第72話 新現場キターッ!
こうしてプロジェクトマネージャーとして、はじめての現場を納めた私に、新たな現場をやれという指令が来ました。
工場を建てるエリアも変わり、ローカルスタッフも一新(選ぶのは私ではなく会社の都合)、プロジェクト・インチャージはたぶんローカルで一番優秀なエド。施主も日本人ではなく現地のメーカー。
しめしめ、これは楽できるに違いない。
なぜなら施主がフィリピン人であれば、なにか問題が起っても、私ではなくプロジェクト・インチャージに直接言ってくるだろうし、エドなら「~があったんですが、こう対処していいですか?」と対案まで出してくるに違いありません。
つまり私はそれに対して、「お、いいんじゃない、それで」とかいっておけば、現場は丸く収まるってもんです。
ところが現場がスタートする前、支店での定例会議に出席すると、いささか問題があることがわかってしまいました。
この現場の前段取りとして、かつての上司であるグラサン営業部長が、鉄骨業者と取り決めを行っていました。

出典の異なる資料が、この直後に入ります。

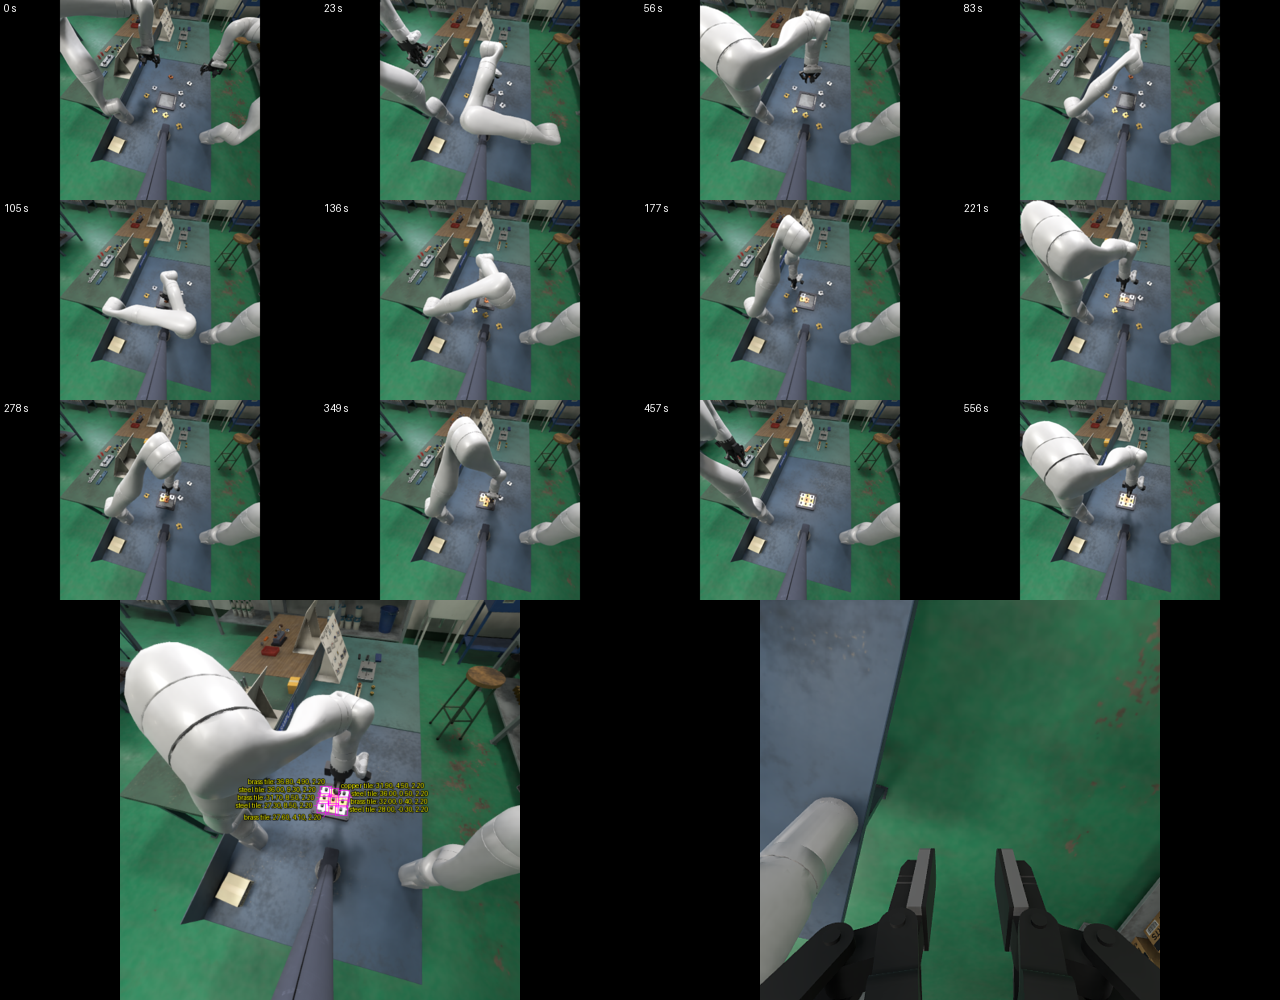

ところが、柱、梁の部分は契約していても、鉄骨階段が契約漏れになっているとか。
「なんとかせんか~い!」
悪党面の支店長が叫びます。
「はは~っ」
営業部長は強面支店長に忠誠を誓いますが、相手の鉄骨屋は海千山千の中華系フィリピン人。
勝負にならねえな、こりゃ!
今だから白状しますが、私はぜったい営業部長が負けると思ってました。たぶん、最初に説明するときに階段のことを言ってなかったか、渡した図面に階段が載っていないかしたんでしょう。
かといって、このまま任せっぱなしにして、放置しておけば、現場は遅れるばかりです。
「階段は別業者に発注していいですか?」
と聞いてくるエド。
「発注せんか~い」
とはいえ、営業部長が階段分を負けてもらうことを期待するのは危険すぎます。結局どうにもならず、その分赤字になるのは避けなくてはなりません。
私は部下のプロジェクト・コントロールに命じて、他の業者の予算をちょっとずつ削って、その分鉄骨階段に回した新予算を作らせました。
こうしておけば、営業部長が業者に負けさせることに失敗しても、赤字にはなりません。それどころか、まかりまちがって、業者から値引きをすることに成功すれば、そのまま丸儲け。
しかも失敗したところで、それは営業部長の責任で、私の腹は痛まない。
俺って、天才じゃね?
こうして現場は順調に進んでいくのでした。
……ほんとか?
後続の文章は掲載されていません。